Analysis from New Age UK shows that 28,890 older people died in 2021/22, the latest year for which figures are available, without ever receiving the care and support they were waiting for. This shocking figure equates to 79 deaths every single a day, 554 a week. With a 15 per cent vacancy rate in the care industry, this is hardly surprising. In 2021, 7,000 people waited more than six months for a social care assessment but just one year later the timebomb actually went off but more like an implosion.
Age UK summarises this implosion – “More than one in four (28%) people who had asked for a social care assessment are now waiting six months or more to get one. These assessments are just the first step in securing social care, suggesting that some older people in desperate need are waiting even longer before they actually receive support. For some, it clearly arrives too late.”
More shocking is that these delayed assessments have helped to precipitate a situation in which an estimated 2.6 million people in England are now living with some sort of unmet need for care as they age.
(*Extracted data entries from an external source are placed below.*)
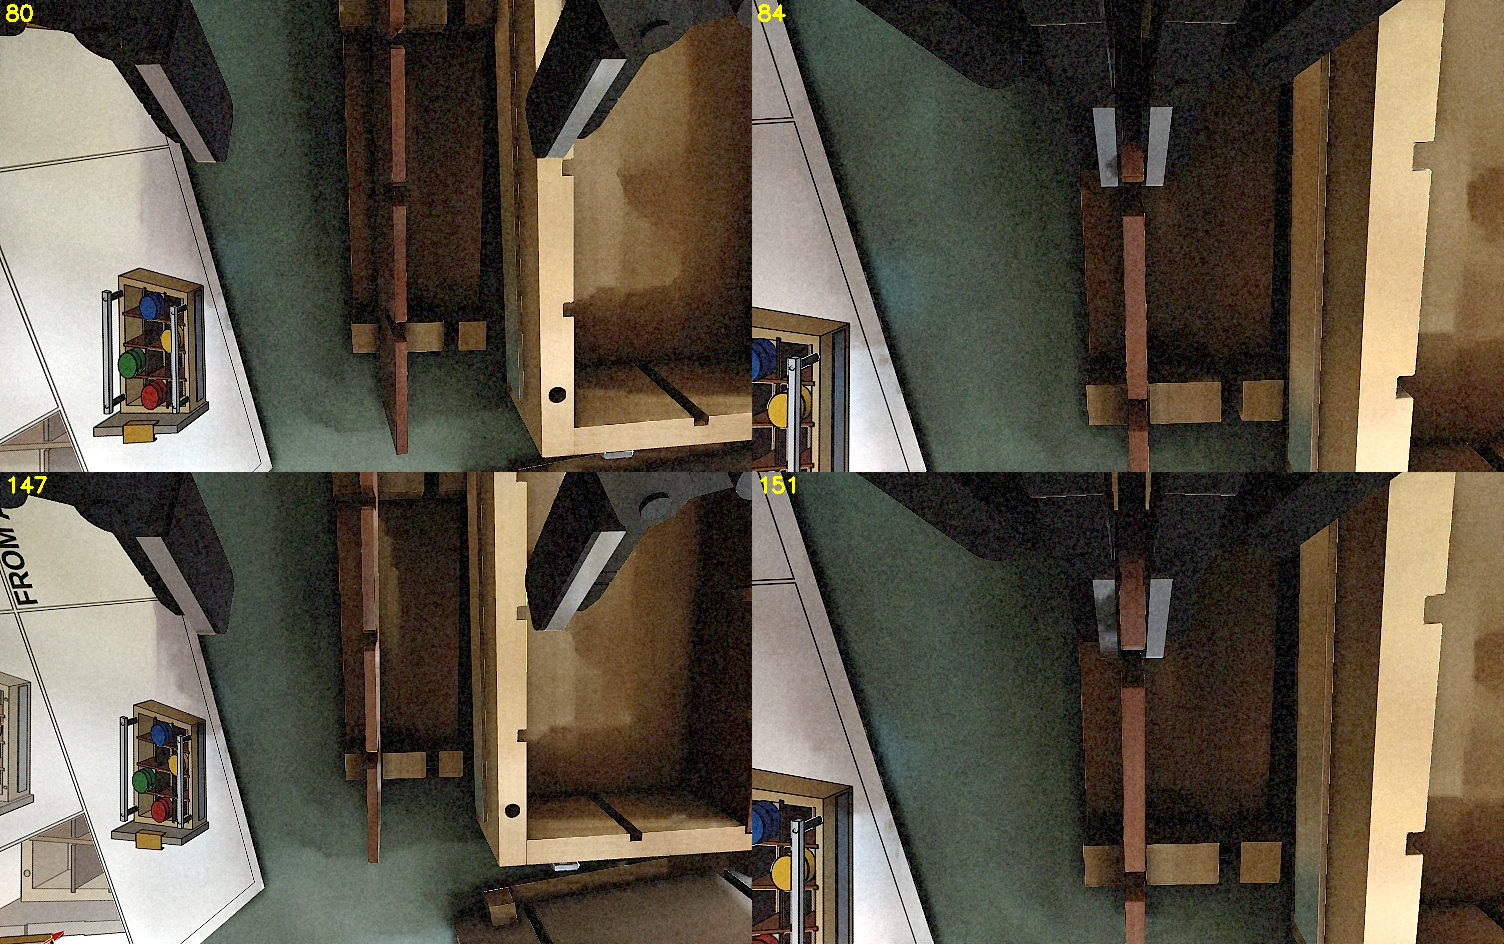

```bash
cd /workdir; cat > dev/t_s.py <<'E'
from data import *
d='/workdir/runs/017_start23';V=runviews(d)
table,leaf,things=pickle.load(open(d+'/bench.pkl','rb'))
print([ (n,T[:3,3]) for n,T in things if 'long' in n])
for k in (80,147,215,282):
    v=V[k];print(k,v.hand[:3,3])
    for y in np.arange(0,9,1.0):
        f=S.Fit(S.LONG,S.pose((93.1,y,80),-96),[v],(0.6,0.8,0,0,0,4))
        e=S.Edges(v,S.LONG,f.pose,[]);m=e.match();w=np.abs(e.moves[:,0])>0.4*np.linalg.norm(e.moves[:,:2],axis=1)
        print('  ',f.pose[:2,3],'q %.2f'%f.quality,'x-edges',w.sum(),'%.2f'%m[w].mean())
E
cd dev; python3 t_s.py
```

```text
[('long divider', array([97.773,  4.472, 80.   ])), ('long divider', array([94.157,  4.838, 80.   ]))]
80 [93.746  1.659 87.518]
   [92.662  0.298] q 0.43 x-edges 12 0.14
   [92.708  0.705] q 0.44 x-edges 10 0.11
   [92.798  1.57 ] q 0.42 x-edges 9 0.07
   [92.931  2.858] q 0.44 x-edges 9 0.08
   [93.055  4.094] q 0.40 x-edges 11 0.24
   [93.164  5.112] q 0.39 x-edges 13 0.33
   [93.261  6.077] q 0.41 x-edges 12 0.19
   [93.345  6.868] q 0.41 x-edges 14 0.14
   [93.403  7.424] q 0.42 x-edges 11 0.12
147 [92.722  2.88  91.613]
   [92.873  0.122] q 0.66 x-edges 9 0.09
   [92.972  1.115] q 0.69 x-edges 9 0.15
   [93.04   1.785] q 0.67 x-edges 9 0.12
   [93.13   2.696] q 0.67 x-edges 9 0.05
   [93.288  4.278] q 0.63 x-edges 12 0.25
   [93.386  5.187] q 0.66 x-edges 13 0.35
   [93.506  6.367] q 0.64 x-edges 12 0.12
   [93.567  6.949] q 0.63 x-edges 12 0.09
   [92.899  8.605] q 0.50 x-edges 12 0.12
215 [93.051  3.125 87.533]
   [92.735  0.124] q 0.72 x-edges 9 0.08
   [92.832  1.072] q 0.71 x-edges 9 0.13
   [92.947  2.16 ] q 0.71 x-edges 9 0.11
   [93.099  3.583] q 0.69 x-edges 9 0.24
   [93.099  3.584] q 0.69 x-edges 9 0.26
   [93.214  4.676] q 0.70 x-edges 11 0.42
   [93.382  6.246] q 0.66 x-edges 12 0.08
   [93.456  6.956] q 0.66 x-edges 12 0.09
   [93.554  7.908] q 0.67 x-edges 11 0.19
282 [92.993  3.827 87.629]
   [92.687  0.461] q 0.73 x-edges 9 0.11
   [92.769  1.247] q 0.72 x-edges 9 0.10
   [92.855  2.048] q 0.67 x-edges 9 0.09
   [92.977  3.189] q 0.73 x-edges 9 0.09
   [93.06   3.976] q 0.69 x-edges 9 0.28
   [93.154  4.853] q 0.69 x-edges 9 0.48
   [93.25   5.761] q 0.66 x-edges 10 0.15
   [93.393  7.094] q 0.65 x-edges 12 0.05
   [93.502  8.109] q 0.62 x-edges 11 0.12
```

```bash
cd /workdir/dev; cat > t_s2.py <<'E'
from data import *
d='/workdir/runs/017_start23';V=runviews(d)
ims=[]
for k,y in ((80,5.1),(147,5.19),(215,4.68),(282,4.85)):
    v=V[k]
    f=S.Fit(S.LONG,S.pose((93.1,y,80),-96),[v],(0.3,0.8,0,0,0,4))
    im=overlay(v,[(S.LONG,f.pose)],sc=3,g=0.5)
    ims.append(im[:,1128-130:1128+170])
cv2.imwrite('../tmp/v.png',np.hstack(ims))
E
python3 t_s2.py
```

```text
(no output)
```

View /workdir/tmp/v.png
This implosion is becoming more clear as we look further into the smoke – where the debris litters every facet of the system and the fallout is a death rate with an unsustainable system that benefits no one. This is causing a new form of anxiety for our ages. Not just the very elderly, but their carers and taxpayers. These issues are no longer creeping up on us, they are here right now. Turning a blind eye is no longer an option. There is no escape route – we are all becoming blighted by the one thing that humanity can be proud of achieving in the last 100 years – doubling the span of the average human life.
But who is it that will be brave enough to really investigate and tell us the truth of this new reality and try to tackle it? Who will be brave enough to legislate and allow those who no longer wish for this torture to continue to end their existence with dignity? What we are really facing are religious bigots and the craven gutless souls inhabiting our failing political system who willfully do nothing because it suits their own agendas.